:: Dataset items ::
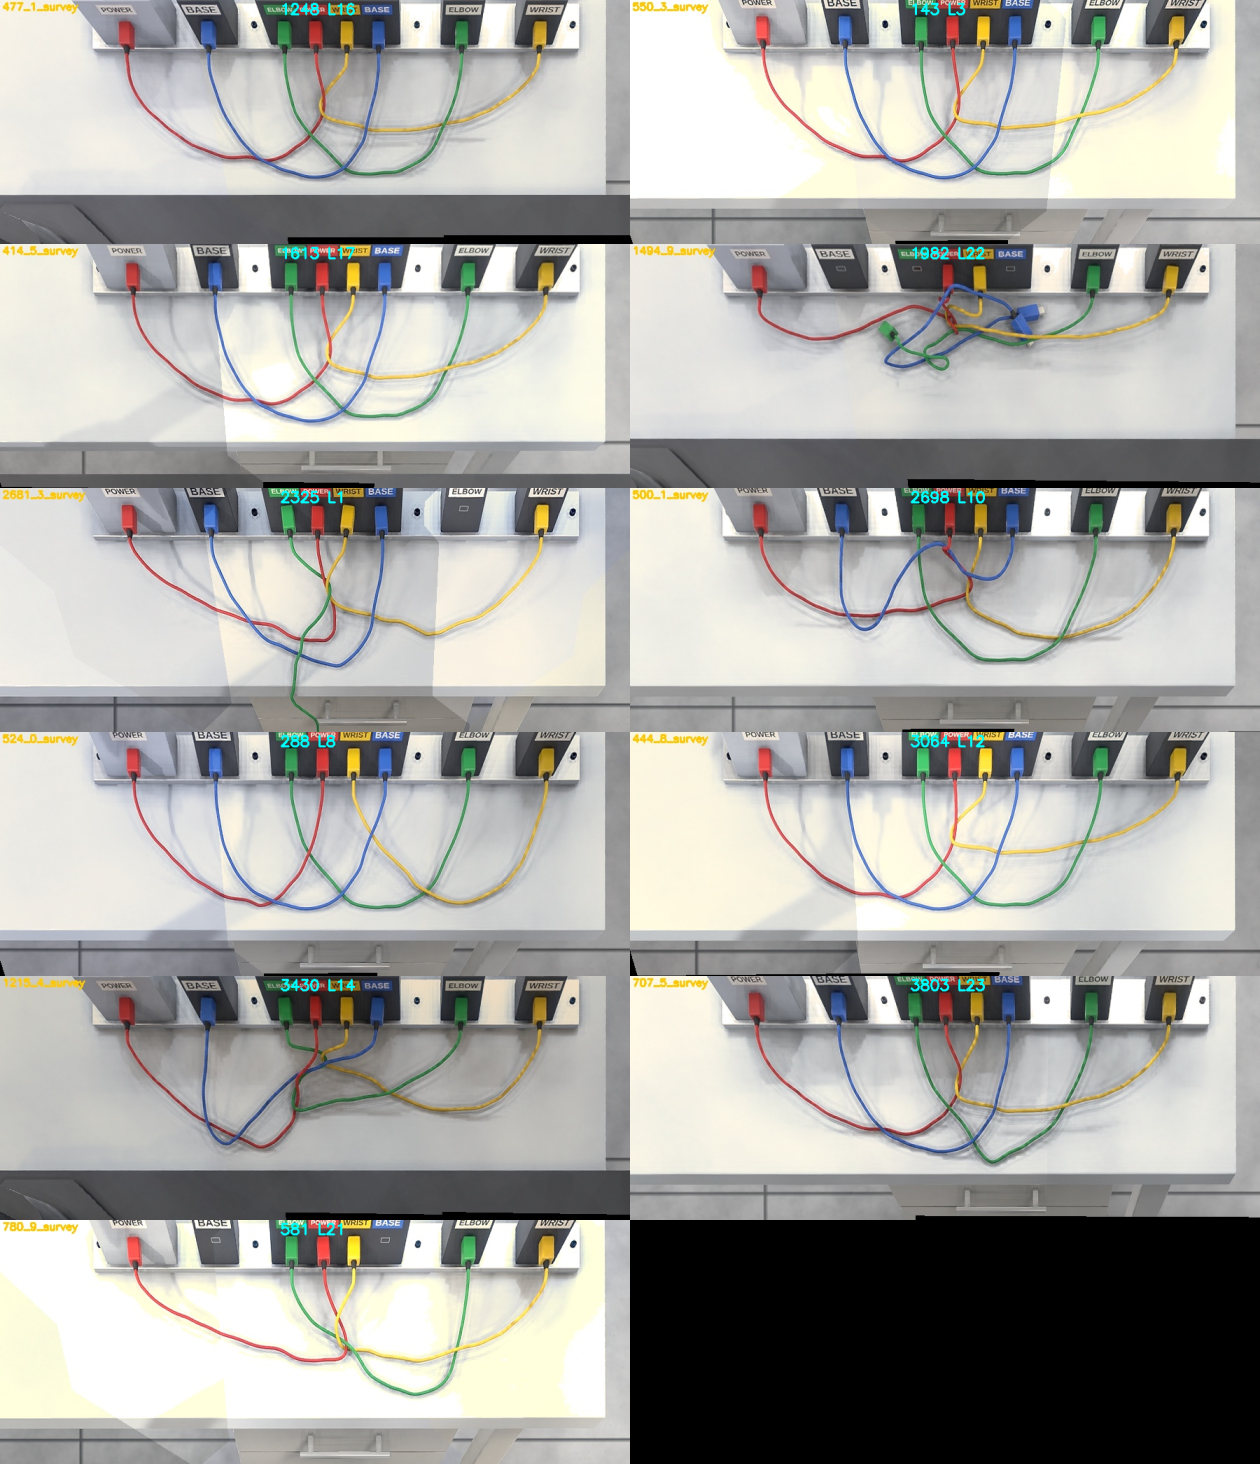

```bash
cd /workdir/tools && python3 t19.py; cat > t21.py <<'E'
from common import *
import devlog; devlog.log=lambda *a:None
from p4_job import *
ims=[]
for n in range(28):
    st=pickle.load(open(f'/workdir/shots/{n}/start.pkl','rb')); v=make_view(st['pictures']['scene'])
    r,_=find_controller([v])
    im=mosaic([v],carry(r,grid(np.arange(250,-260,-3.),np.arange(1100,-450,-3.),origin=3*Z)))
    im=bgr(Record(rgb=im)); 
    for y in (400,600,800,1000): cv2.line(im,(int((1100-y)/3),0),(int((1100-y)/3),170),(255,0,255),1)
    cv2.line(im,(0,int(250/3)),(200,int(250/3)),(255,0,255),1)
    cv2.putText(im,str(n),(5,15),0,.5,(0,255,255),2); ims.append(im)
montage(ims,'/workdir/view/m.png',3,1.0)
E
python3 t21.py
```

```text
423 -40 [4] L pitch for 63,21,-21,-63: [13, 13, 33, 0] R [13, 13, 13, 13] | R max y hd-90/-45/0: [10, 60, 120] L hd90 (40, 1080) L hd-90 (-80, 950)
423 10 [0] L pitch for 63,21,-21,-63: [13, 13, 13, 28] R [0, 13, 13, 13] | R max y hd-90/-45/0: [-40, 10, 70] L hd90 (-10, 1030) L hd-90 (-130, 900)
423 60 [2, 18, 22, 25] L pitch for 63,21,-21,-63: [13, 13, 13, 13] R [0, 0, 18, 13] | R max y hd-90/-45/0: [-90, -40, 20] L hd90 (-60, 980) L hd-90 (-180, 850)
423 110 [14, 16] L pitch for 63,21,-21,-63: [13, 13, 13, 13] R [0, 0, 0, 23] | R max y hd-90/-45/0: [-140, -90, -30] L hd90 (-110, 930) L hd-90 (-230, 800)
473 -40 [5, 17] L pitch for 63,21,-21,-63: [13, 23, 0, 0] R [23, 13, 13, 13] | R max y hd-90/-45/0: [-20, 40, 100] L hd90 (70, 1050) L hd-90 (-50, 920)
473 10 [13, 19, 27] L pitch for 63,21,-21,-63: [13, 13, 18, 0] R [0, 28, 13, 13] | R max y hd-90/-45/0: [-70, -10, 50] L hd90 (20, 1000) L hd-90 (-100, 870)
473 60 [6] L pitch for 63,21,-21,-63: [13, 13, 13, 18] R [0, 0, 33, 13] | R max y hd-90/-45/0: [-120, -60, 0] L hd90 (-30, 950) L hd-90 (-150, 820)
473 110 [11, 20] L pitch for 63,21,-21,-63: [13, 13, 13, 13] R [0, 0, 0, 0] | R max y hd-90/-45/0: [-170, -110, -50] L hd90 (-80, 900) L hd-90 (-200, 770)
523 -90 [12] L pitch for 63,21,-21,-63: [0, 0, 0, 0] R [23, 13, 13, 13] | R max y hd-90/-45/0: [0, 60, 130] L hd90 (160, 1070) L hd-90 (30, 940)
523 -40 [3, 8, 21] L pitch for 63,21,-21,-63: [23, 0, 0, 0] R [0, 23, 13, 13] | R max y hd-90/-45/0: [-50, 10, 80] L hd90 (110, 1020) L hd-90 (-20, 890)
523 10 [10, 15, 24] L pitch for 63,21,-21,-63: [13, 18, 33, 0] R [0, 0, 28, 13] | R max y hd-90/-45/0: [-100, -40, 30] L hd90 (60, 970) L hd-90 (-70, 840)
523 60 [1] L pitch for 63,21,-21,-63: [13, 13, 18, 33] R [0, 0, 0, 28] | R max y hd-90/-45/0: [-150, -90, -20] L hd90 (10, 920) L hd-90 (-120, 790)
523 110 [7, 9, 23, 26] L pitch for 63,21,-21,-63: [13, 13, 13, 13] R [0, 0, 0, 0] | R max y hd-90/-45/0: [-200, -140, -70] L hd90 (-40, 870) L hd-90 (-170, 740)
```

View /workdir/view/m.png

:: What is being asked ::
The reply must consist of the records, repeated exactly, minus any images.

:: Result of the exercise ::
```bash
cd /workdir/tools && python3 t19.py; cat > t21.py <<'E'
from common import *
import devlog; devlog.log=lambda *a:None
from p4_job import *
ims=[]
for n in range(28):
    st=pickle.load(open(f'/workdir/shots/{n}/start.pkl','rb')); v=make_view(st['pictures']['scene'])
    r,_=find_controller([v])
    im=mosaic([v],carry(r,grid(np.arange(250,-260,-3.),np.arange(1100,-450,-3.),origin=3*Z)))
    im=bgr(Record(rgb=im)); 
    for y in (400,600,800,1000): cv2.line(im,(int((1100-y)/3),0),(int((1100-y)/3),170),(255,0,255),1)
    cv2.line(im,(0,int(250/3)),(200,int(250/3)),(255,0,255),1)
    cv2.putText(im,str(n),(5,15),0,.5,(0,255,255),2); ims.append(im)
montage(ims,'/workdir/view/m.png',3,1.0)
E
python3 t21.py
```

```text
423 -40 [4] L pitch for 63,21,-21,-63: [13, 13, 33, 0] R [13, 13, 13, 13] | R max y hd-90/-45/0: [10, 60, 120] L hd90 (40, 1080) L hd-90 (-80, 950)
423 10 [0] L pitch for 63,21,-21,-63: [13, 13, 13, 28] R [0, 13, 13, 13] | R max y hd-90/-45/0: [-40, 10, 70] L hd90 (-10, 1030) L hd-90 (-130, 900)
423 60 [2, 18, 22, 25] L pitch for 63,21,-21,-63: [13, 13, 13, 13] R [0, 0, 18, 13] | R max y hd-90/-45/0: [-90, -40, 20] L hd90 (-60, 980) L hd-90 (-180, 850)
423 110 [14, 16] L pitch for 63,21,-21,-63: [13, 13, 13, 13] R [0, 0, 0, 23] | R max y hd-90/-45/0: [-140, -90, -30] L hd90 (-110, 930) L hd-90 (-230, 800)
473 -40 [5, 17] L pitch for 63,21,-21,-63: [13, 23, 0, 0] R [23, 13, 13, 13] | R max y hd-90/-45/0: [-20, 40, 100] L hd90 (70, 1050) L hd-90 (-50, 920)
473 10 [13, 19, 27] L pitch for 63,21,-21,-63: [13, 13, 18, 0] R [0, 28, 13, 13] | R max y hd-90/-45/0: [-70, -10, 50] L hd90 (20, 1000) L hd-90 (-100, 870)
473 60 [6] L pitch for 63,21,-21,-63: [13, 13, 13, 18] R [0, 0, 33, 13] | R max y hd-90/-45/0: [-120, -60, 0] L hd90 (-30, 950) L hd-90 (-150, 820)
473 110 [11, 20] L pitch for 63,21,-21,-63: [13, 13, 13, 13] R [0, 0, 0, 0] | R max y hd-90/-45/0: [-170, -110, -50] L hd90 (-80, 900) L hd-90 (-200, 770)
523 -90 [12] L pitch for 63,21,-21,-63: [0, 0, 0, 0] R [23, 13, 13, 13] | R max y hd-90/-45/0: [0, 60, 130] L hd90 (160, 1070) L hd-90 (30, 940)
523 -40 [3, 8, 21] L pitch for 63,21,-21,-63: [23, 0, 0, 0] R [0, 23, 13, 13] | R max y hd-90/-45/0: [-50, 10, 80] L hd90 (110, 1020) L hd-90 (-20, 890)
523 10 [10, 15, 24] L pitch for 63,21,-21,-63: [13, 18, 33, 0] R [0, 0, 28, 13] | R max y hd-90/-45/0: [-100, -40, 30] L hd90 (60, 970) L hd-90 (-70, 840)
523 60 [1] L pitch for 63,21,-21,-63: [13, 13, 18, 33] R [0, 0, 0, 28] | R max y hd-90/-45/0: [-150, -90, -20] L hd90 (10, 920) L hd-90 (-120, 790)
523 110 [7, 9, 23, 26] L pitch for 63,21,-21,-63: [13, 13, 13, 13] R [0, 0, 0, 0] | R max y hd-90/-45/0: [-200, -140, -70] L hd90 (-40, 870) L hd-90 (-170, 740)
```

View /workdir/view/m.png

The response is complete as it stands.